One Saturday we all drove to a place called Midland located on the southern Georgian Bay area, part of the Greater Lakes, but veering north west of the road to the Northlands. We visited a place called Saint Marie Among the Hurons. This was a settlement built in Ontario’s first European Community, and was the headquarters for the French Jesuit Mission to the Huron Wendat people. In 1639, the Jesuits, along with French lay workers, constructed a fenced community including barracks, a church, workshops, residences, and a sheltered area for Native visitors. The latter information came from the website http://www.saintemarieamongthehurons.on.ca/sm/en/Home/

These were some buildings within the fenced area.

Interior of the 'kitchen/cookhouse' area.

The vegetable garden

This is a beautiful Native American legend about three vegetables used and grown by them.


"Growing the Three Sisters, corn, beans & squash, is an ancient practice that seems to have originated among the Huron-Wyandot and Mohawk Haudenosaunee (Iroquois) peoples and is now widespread among North American Indian tribes.

The legend of “Three Sisters” originated when a woman of medicine who could no longer bear the fighting among her three daughters asked the Creator to help her find a way to get them to stop. That night she had a dream, and in it each sister was a different seed. The first sister was corn, she grew tall and strong and helped the second sister, bean, by allowing her vines to climb up her stalk. In return, bean gave corn the nutrients she needs to grow. Squash was the third sister and she grew low to the ground, throughout the corn field. Her large leaves helped to keep the weeds under control and the soil moist.

In her dream, the mother planted all of them in one mound in just the way they would have lived at home and told them that in order to grow and thrive, they would need to be different but dependent upon each other. They needed to see that each was special and each had great things to offer on her own and with the others. The next morning while cooking breakfast, she cooked each daughter an egg, but each was different: one hard-boiled, one scrambled, and one over-easy. She told her daughters of her dream and said to them,

“You are like these eggs. Each is still an egg but with different textures and flavors. Each of you has a special place in the world and in my heart.” The daughters started to cry and hugged each other, because now they would celebrate their differences and love one another more because of them. From that day on, Native people have planted the three crops together." http://www.threesistersyoga.com/tales-and-folklore/


Another lovely version of the legend can be seen on the same website.

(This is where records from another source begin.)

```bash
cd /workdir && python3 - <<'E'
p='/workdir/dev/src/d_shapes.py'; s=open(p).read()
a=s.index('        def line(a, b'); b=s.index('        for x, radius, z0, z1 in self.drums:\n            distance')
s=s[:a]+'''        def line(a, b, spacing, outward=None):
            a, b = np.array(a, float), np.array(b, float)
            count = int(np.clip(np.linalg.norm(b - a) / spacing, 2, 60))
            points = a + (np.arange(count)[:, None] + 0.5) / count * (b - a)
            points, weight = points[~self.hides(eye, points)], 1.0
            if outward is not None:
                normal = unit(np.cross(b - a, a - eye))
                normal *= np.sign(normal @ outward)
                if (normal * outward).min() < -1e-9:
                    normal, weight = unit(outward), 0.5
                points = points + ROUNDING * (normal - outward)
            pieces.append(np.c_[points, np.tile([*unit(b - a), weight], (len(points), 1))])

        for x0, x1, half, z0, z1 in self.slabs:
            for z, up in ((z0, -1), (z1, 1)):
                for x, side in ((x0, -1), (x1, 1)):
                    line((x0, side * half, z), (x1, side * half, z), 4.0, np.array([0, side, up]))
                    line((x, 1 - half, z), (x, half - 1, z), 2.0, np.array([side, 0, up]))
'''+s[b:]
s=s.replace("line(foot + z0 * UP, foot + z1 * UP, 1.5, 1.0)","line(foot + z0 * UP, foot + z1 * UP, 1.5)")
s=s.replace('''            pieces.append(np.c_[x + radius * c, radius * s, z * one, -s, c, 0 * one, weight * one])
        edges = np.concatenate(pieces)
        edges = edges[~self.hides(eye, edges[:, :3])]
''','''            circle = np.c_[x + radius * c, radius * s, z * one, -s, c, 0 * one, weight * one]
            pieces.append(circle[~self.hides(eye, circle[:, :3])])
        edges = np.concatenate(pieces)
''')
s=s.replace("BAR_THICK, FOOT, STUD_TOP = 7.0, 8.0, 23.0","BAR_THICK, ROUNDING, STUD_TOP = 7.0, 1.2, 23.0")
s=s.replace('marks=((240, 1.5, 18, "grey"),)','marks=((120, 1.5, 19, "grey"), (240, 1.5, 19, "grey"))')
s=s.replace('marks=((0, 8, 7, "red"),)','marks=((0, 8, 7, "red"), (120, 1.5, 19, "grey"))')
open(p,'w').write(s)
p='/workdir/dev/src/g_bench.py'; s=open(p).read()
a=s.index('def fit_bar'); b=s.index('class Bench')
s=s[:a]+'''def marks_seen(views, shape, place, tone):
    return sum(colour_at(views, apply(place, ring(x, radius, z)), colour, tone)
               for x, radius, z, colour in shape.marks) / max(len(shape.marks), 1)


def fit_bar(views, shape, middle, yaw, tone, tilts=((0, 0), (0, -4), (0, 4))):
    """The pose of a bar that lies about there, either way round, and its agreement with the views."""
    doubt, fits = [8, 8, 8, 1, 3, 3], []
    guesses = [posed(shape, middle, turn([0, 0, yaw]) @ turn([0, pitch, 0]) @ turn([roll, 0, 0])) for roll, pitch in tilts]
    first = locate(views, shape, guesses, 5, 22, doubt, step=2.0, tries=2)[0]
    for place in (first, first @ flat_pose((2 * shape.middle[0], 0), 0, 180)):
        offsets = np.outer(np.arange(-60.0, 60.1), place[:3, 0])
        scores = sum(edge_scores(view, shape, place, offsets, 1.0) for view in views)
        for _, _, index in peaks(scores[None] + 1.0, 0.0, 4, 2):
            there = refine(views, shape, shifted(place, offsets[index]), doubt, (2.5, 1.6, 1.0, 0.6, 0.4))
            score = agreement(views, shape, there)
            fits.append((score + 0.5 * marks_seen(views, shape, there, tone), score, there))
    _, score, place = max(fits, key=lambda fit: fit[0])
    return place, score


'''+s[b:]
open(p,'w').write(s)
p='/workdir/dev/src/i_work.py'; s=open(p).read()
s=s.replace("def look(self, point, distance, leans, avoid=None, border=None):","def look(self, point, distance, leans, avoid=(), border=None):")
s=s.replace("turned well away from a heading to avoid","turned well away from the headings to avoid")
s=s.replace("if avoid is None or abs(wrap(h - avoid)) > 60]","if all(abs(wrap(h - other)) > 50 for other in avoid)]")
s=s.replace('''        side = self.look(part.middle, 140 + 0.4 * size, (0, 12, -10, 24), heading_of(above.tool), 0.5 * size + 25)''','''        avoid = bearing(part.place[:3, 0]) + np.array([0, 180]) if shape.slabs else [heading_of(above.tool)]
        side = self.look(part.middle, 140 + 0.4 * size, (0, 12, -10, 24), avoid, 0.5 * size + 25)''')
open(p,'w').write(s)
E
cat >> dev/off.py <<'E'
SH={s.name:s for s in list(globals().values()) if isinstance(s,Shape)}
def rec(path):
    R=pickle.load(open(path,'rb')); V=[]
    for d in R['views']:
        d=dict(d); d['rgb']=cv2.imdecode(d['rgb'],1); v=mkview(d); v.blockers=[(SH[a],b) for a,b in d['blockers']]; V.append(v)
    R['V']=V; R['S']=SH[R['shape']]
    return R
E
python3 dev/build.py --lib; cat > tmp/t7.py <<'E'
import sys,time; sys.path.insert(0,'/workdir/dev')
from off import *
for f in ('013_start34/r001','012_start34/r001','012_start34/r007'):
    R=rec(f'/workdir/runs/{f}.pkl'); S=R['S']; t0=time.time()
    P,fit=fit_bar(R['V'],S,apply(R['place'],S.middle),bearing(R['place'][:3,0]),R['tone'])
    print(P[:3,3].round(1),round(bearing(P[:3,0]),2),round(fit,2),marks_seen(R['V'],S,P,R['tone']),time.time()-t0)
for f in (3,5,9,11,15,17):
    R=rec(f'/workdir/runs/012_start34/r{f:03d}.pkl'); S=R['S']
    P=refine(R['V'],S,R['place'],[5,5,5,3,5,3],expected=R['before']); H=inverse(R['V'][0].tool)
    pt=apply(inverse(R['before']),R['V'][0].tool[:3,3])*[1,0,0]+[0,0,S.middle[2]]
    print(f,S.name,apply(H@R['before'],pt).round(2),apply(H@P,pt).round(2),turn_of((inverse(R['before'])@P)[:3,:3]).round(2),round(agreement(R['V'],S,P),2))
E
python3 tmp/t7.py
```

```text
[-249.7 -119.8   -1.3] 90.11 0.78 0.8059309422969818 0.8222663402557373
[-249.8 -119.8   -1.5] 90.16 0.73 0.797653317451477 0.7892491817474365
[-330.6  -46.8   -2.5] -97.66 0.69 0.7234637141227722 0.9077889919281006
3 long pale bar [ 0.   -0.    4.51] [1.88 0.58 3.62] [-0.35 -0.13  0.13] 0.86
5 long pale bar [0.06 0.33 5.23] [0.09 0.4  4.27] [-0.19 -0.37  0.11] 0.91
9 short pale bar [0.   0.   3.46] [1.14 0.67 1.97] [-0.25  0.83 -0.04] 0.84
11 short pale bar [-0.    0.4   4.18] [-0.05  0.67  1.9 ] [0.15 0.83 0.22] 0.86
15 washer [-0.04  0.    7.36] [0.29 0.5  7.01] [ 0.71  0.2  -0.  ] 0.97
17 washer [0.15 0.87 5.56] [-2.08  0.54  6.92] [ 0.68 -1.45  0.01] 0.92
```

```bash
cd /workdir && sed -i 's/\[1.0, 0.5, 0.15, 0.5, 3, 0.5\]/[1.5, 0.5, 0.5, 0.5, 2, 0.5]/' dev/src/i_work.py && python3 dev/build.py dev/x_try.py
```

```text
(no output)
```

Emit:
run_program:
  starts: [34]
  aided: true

This is a Huron Wendat wigwam made from bark, reed or thatching and was small and portable. Larger more permanent tipi's were made from animal pelts and wooden poles. The latter was used mainly by the Plains peoples.


A Long House was the basic house type of northern Iroquoian peoples such as the Huron and Iroquois,it sheltered a number of families related through the female line. It was established throughout the Iroquoian area by the 12th century. They were 8 m wide but of the length varied. There were sleeping structures along the length of the walls at about chest height, a level where the smoke from the communal fires settled just above. This meant that the area beneath where the smoke settled was a safe area for people to operate and sleep, and not become asphyxiated by the smoke. We noticed this as we entered the Long House at Saint Marie Among the Hurons (see photo below).


For more information please go to the following link http://www.thecanadianencyclopedia.ca/en/article/longhouse/

This was such an interesting place and we learnt much about the culture of the Wendat peoples which we loved.